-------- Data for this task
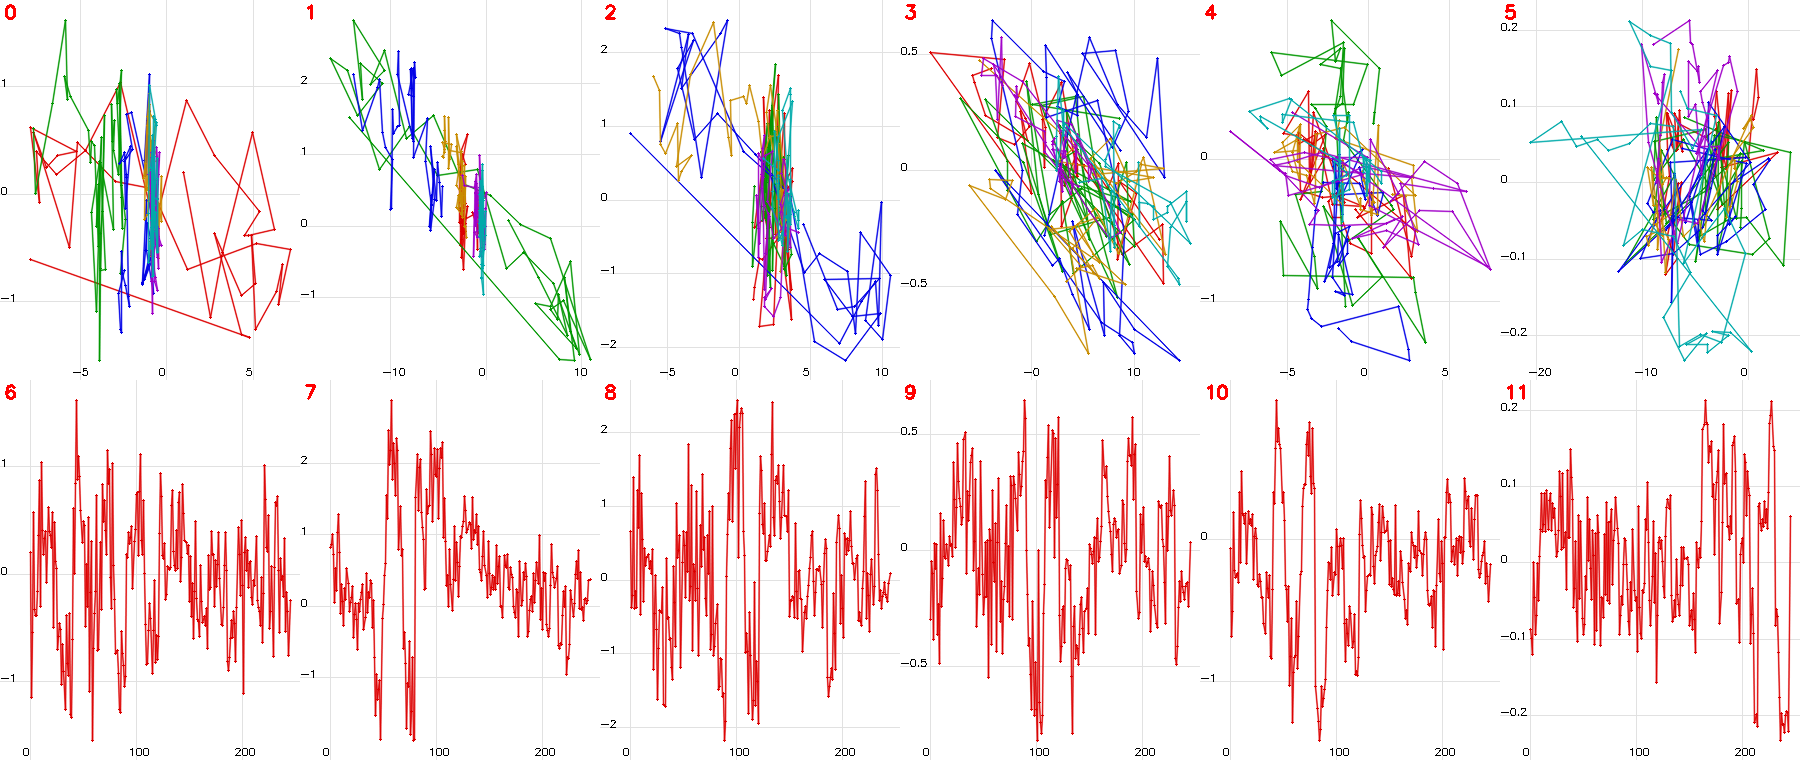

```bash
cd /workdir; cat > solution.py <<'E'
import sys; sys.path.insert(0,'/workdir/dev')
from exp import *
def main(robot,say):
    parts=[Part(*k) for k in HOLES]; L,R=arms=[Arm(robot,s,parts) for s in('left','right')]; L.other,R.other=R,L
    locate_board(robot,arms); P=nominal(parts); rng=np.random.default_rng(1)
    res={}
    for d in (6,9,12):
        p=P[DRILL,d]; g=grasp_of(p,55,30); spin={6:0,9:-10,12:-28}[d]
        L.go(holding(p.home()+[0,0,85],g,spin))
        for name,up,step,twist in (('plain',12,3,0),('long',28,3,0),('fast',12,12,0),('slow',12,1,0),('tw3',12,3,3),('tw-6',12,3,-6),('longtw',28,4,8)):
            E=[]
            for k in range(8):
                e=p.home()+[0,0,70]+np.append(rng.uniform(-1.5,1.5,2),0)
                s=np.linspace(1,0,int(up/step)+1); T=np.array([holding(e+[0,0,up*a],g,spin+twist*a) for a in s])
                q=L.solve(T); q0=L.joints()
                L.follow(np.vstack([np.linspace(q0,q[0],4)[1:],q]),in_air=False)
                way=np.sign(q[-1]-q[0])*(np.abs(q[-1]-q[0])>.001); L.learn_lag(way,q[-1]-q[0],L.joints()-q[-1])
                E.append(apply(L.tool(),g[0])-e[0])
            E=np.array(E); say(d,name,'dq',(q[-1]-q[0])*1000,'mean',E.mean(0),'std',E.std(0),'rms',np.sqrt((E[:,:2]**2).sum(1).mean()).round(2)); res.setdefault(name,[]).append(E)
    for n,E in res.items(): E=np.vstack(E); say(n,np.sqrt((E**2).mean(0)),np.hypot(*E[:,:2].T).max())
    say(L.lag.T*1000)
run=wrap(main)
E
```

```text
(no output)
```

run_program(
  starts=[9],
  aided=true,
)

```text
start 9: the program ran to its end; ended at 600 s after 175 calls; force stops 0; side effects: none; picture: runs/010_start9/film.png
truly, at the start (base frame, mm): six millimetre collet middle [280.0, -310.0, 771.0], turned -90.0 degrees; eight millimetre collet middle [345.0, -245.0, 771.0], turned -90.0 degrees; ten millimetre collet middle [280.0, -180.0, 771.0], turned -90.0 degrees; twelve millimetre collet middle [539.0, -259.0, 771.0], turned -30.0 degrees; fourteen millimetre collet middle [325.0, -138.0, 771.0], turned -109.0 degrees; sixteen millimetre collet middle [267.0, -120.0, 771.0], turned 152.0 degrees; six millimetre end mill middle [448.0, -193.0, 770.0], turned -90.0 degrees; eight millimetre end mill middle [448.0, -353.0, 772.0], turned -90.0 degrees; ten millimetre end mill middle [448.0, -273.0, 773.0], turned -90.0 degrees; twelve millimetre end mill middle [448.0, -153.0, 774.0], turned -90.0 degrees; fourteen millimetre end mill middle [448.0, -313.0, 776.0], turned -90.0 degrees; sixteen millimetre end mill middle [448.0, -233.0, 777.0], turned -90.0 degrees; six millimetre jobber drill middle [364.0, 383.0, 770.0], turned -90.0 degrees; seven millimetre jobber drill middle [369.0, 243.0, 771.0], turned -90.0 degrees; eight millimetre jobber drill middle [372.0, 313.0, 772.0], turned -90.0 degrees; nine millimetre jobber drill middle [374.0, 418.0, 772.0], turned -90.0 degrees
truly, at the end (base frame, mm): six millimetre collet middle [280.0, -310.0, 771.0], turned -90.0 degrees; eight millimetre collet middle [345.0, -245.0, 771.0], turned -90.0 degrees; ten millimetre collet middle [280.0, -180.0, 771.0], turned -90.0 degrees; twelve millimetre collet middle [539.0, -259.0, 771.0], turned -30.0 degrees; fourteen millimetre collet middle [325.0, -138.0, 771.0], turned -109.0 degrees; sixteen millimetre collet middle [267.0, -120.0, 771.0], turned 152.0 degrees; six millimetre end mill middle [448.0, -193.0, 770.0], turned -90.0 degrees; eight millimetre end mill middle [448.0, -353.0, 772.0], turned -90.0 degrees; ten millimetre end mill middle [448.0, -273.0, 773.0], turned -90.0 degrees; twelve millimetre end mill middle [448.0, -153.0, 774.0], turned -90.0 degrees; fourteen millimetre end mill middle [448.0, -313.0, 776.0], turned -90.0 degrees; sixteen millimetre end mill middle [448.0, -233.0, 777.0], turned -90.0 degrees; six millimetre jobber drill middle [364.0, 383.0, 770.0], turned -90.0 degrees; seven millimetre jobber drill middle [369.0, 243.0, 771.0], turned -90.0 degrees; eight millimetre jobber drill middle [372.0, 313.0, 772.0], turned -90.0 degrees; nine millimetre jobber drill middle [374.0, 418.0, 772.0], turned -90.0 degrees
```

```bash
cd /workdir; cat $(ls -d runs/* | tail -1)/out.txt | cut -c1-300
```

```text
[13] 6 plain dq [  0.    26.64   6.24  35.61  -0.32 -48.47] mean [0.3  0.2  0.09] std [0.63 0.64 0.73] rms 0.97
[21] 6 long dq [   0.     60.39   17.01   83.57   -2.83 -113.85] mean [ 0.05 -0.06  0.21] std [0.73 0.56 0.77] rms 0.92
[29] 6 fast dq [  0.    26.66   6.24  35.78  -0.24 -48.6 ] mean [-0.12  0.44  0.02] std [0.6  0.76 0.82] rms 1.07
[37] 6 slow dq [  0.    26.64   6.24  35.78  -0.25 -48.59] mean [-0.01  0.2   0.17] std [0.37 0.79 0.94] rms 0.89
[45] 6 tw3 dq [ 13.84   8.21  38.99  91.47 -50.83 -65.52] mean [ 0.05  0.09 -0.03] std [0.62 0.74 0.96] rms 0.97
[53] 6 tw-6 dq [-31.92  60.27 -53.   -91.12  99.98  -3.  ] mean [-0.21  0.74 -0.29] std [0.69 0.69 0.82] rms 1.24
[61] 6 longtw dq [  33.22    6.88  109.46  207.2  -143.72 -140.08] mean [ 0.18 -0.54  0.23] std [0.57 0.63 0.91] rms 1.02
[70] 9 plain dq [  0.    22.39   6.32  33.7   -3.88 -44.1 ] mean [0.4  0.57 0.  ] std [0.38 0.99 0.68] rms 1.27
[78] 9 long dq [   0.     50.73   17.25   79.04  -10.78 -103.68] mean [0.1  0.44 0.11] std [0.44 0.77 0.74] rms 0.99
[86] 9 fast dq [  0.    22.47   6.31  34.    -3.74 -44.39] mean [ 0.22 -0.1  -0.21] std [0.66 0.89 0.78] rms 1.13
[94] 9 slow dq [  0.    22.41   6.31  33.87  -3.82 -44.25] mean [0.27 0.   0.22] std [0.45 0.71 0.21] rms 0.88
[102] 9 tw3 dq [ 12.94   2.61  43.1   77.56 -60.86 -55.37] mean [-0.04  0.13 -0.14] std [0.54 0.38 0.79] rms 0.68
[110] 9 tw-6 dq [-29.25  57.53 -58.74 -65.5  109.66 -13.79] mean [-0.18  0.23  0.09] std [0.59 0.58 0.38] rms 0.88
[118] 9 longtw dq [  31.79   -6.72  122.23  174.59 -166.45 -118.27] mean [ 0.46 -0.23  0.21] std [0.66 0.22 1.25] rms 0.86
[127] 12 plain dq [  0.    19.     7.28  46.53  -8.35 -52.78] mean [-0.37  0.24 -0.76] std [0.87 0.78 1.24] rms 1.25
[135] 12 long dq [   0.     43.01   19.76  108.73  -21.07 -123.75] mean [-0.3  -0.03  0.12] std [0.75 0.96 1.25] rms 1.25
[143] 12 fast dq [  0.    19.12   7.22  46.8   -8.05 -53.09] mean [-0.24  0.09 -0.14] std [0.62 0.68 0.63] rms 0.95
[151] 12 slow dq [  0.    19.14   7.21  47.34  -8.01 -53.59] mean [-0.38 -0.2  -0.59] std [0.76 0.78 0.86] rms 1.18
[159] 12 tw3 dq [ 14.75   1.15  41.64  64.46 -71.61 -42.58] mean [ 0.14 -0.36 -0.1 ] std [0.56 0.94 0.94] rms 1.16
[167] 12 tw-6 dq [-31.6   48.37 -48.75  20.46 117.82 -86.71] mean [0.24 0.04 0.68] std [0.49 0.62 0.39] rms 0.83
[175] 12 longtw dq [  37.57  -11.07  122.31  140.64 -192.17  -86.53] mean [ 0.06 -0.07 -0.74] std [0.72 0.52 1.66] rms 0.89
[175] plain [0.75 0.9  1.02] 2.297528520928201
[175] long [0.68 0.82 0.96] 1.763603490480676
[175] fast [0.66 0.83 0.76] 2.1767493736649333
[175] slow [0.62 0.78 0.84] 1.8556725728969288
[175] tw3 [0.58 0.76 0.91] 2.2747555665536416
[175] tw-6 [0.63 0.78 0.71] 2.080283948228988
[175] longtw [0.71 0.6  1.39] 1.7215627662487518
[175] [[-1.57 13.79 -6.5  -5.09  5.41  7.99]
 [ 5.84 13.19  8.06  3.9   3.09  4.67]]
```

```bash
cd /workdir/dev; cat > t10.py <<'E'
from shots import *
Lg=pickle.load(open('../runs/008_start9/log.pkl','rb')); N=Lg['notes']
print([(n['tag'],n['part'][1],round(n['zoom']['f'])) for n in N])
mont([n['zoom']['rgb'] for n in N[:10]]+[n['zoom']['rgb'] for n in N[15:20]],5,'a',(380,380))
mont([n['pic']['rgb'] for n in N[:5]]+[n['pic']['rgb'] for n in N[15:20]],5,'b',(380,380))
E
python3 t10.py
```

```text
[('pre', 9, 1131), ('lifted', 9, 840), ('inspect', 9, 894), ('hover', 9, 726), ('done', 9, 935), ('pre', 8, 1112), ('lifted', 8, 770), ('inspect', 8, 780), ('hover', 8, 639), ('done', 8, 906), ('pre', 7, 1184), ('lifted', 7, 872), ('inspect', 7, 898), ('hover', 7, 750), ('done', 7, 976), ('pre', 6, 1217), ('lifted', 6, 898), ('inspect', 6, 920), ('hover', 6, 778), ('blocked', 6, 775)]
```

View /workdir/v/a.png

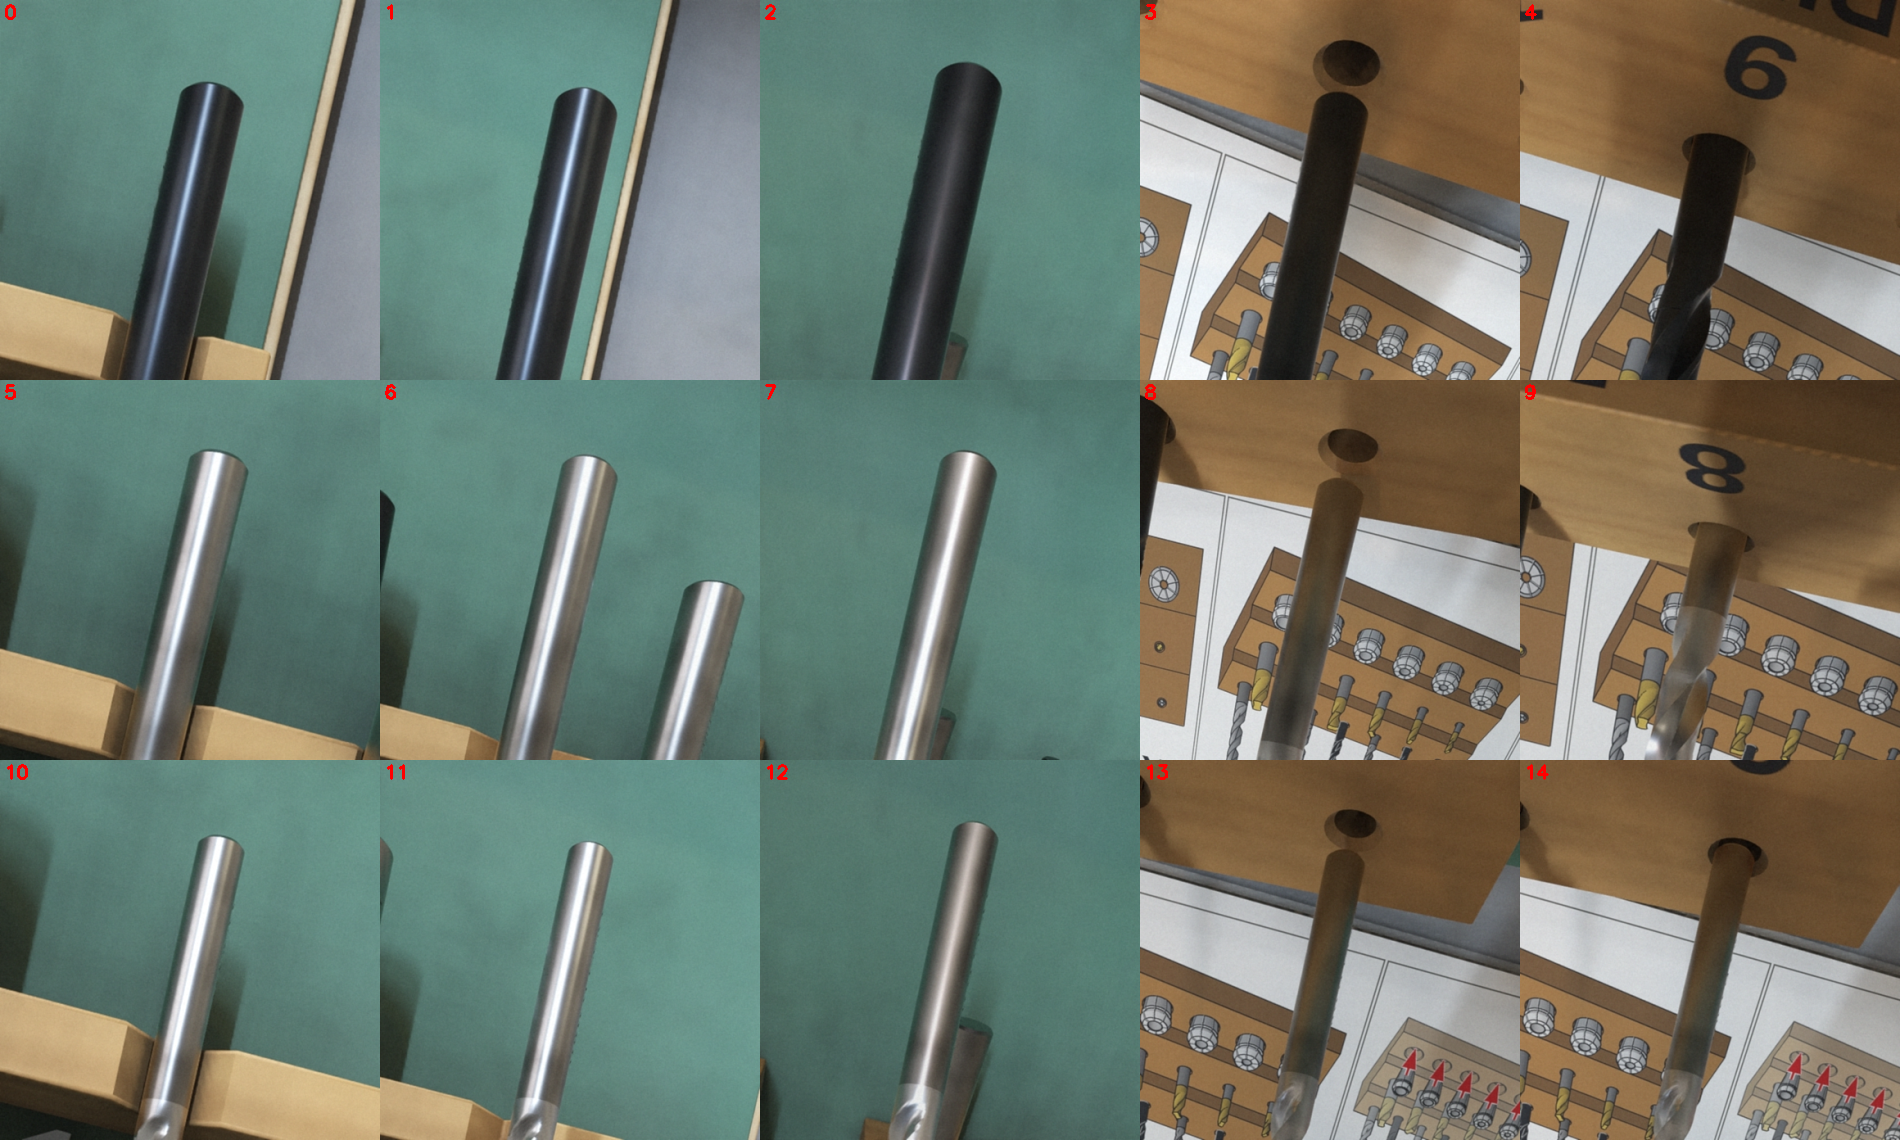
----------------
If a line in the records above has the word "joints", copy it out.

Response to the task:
                q=L.solve(T); q0=L.joints()
                way=np.sign(q[-1]-q[0])*(np.abs(q[-1]-q[0])>.001); L.learn_lag(way,q[-1]-q[0],L.joints()-q[-1])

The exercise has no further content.